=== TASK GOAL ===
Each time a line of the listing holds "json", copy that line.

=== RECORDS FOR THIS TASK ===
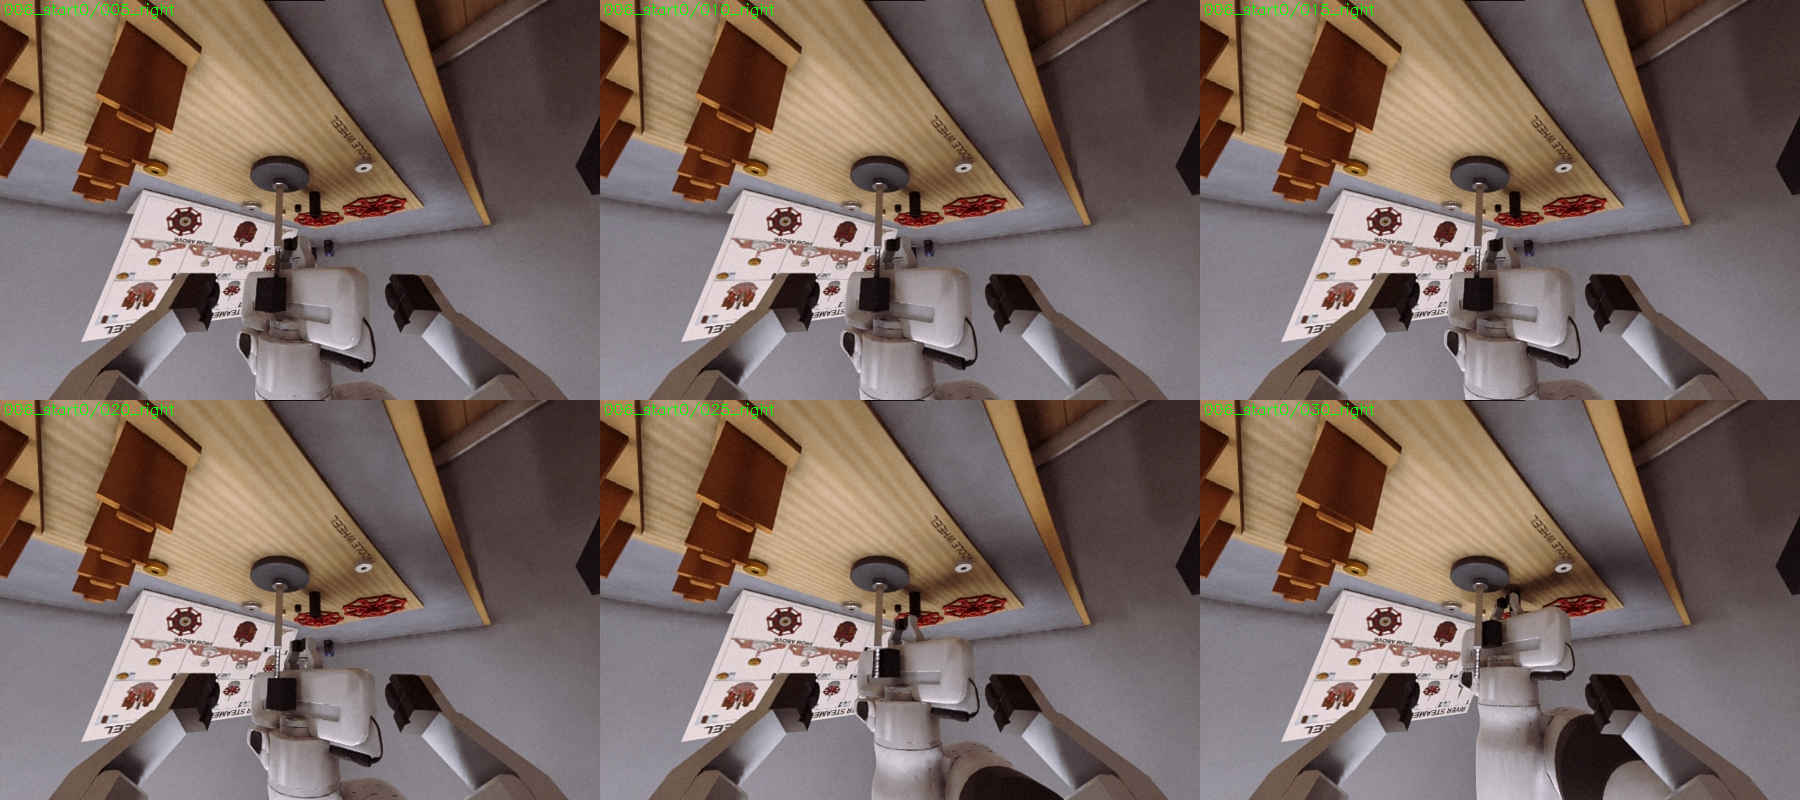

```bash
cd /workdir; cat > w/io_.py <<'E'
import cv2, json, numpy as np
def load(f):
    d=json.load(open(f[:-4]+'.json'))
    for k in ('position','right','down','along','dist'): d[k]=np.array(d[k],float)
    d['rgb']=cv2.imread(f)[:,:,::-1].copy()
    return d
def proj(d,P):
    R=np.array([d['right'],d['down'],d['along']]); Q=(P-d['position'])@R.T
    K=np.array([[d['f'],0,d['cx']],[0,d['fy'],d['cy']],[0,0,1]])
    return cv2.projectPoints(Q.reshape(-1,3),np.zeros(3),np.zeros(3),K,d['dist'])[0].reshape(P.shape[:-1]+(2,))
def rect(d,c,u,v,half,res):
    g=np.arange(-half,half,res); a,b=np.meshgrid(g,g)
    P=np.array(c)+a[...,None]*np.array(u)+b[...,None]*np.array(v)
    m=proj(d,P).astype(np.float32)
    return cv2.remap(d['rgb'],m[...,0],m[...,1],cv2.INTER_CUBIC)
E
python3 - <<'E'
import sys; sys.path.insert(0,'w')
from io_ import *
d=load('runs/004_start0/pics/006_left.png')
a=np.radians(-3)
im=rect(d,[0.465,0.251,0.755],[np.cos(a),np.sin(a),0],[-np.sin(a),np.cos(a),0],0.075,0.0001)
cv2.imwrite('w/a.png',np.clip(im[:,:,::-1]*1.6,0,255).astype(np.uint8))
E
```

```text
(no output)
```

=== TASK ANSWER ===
import cv2, json, numpy as np
    d=json.load(open(f[:-4]+'.json'))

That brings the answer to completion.